Na química sintética, diversas moléculas utilizadas nos processos de construção de estruturas estendidas, através de interações não covalentes, possuem átomos de hidrogênio hábeis a formar ligações de hidrogênio importantes no que diz respeito à força e ao número de ligações formadas. Como consequência, o conjunto das ligações de hidrogênio existentes no sistema pode controlar a disposição das moléculas tanto em solução quanto no estado sólido24-28.

O conceito da ligação de hidrogênio foi introduzido por Linus Pauling em 1939, em seu trabalho sobre a descrição na natureza da ligação química. Pauling descreveu esta interação como sendo uma ligação formada quando um átomo A é capaz de retirar densidade eletrônica de H numa ligação covalente A-H deixando o próton H com baixíssima densidade eletrônica. Assim, o átomo de hidrogênio em A-H seria capaz de formar uma ligação de hidrogênio com um átomo B, por atração eletrostática, caso B possuísse um par de elétrons livres ou nuvem eletrônica polarizável29.

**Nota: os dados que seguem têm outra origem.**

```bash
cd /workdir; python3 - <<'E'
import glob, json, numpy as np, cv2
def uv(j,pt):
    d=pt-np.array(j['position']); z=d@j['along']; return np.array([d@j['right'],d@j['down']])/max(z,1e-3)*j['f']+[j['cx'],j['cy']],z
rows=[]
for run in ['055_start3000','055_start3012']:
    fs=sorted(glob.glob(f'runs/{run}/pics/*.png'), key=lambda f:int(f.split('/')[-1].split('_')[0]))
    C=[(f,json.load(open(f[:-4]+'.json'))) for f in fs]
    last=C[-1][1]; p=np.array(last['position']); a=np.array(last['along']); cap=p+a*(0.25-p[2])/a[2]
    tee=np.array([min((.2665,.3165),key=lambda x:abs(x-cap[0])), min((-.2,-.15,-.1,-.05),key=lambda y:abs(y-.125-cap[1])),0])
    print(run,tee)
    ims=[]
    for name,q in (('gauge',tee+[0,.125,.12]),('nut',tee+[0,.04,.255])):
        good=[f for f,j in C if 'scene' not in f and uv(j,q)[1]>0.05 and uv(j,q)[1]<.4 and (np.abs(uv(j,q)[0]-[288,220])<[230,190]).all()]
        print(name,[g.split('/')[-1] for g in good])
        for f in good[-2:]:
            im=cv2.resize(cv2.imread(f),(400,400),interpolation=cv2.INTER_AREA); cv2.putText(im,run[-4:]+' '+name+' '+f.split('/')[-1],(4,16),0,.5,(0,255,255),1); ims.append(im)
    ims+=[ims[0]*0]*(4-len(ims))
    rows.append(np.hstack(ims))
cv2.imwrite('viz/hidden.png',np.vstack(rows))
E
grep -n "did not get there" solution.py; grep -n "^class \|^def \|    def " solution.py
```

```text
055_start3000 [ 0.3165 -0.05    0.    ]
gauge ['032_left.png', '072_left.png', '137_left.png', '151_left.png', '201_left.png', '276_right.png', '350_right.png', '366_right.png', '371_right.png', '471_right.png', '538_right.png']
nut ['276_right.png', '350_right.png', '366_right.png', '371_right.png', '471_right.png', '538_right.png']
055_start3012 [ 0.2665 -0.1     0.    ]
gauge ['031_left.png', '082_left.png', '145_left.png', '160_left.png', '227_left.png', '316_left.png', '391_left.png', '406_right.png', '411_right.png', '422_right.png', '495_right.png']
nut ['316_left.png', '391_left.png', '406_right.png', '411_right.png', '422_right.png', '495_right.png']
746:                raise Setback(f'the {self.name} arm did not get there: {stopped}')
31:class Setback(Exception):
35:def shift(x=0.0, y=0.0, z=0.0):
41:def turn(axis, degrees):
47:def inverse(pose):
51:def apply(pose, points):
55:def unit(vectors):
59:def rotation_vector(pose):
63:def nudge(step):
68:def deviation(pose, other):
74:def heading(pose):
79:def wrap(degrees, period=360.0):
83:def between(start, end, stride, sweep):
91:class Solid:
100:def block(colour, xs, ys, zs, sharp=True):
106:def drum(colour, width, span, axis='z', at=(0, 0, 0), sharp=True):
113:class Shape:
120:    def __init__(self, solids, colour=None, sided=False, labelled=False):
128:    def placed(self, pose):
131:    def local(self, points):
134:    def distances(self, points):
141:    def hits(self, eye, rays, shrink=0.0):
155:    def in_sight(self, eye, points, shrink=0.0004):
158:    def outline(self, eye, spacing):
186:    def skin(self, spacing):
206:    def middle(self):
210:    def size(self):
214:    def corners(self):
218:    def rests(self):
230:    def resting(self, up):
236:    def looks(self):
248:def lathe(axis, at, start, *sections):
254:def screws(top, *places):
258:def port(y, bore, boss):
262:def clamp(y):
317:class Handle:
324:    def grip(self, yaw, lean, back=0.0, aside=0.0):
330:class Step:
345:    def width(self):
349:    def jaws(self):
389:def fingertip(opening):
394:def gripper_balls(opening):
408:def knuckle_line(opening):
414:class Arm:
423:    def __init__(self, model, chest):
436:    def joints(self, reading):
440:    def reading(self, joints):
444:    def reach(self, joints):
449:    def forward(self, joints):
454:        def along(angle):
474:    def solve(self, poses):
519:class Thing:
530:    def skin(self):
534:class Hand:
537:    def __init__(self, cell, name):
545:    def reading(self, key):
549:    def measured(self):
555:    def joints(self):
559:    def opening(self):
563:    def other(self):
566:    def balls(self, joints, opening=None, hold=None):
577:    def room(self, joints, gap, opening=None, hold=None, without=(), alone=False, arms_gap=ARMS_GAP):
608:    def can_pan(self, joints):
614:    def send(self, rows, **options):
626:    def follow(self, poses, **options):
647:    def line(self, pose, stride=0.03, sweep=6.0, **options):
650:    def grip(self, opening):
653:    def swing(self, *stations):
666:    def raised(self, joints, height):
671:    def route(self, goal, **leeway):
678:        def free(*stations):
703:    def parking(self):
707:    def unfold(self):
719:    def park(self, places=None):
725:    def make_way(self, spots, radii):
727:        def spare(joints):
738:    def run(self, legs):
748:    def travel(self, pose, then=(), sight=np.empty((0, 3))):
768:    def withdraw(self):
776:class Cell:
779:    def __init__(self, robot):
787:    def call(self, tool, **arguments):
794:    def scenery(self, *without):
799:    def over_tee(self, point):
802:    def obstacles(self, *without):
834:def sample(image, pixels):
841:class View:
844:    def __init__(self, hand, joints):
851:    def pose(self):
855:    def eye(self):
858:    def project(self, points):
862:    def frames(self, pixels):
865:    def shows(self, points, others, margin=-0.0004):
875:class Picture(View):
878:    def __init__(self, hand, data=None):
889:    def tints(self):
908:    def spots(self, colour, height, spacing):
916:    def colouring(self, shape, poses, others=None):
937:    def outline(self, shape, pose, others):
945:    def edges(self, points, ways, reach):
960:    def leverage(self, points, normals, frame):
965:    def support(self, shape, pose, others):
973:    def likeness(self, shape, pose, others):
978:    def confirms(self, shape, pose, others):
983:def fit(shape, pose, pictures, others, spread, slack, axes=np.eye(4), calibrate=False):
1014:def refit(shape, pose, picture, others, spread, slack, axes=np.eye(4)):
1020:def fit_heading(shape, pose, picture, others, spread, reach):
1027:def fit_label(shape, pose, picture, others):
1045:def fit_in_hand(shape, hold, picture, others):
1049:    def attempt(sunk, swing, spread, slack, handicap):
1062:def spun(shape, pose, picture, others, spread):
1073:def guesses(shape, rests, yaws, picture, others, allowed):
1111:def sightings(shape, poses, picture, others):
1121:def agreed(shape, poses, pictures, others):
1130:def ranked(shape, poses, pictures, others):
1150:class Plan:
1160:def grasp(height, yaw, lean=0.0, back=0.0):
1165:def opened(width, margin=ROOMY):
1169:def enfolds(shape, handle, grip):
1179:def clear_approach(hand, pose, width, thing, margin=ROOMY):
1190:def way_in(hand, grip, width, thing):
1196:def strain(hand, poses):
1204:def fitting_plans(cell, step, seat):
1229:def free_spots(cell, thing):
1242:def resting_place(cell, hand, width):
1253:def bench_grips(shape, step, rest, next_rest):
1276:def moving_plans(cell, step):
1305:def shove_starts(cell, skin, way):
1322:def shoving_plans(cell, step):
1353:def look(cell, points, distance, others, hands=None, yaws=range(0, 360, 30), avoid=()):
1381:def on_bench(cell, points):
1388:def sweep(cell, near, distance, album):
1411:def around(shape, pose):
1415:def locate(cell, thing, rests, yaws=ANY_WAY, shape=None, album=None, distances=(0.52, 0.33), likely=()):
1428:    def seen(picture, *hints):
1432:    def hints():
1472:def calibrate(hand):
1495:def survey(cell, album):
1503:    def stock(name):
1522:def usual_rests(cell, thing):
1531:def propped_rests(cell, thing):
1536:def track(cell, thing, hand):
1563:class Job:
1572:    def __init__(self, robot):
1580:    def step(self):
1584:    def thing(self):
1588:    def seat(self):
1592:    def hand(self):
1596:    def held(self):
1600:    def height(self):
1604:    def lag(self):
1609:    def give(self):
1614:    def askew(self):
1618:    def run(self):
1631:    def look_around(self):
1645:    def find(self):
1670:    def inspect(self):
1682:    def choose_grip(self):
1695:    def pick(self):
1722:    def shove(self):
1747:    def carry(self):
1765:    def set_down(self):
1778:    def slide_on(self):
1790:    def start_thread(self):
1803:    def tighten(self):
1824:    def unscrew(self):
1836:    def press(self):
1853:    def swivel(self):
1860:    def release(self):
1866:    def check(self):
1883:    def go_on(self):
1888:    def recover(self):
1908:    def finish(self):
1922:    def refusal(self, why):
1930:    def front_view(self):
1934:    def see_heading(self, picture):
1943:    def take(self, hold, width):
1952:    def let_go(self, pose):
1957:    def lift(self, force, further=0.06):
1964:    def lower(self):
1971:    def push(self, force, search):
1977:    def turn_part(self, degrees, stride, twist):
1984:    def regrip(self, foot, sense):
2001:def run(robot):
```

Atualmente, a ligação de hidrogênio pode ser representada por D-H···R. Ela envolve um átomo de hidrogênio ligado covalentemente a um átomo ou grupo de átomos mais eletronegativo do que H como, por exemplo, o átomo de oxigênio, o qual age como o átomo doador, D. O átomo receptor, R, é eletronegativo e fornece a densidade eletrônica necessária à ligação, como mostra o Esquema 111; 30; 31. Nessa representação D e R referem-se às espécies doadoras e receptoras, respectivamente, do átomo H que fará a ligação de hidrogênio.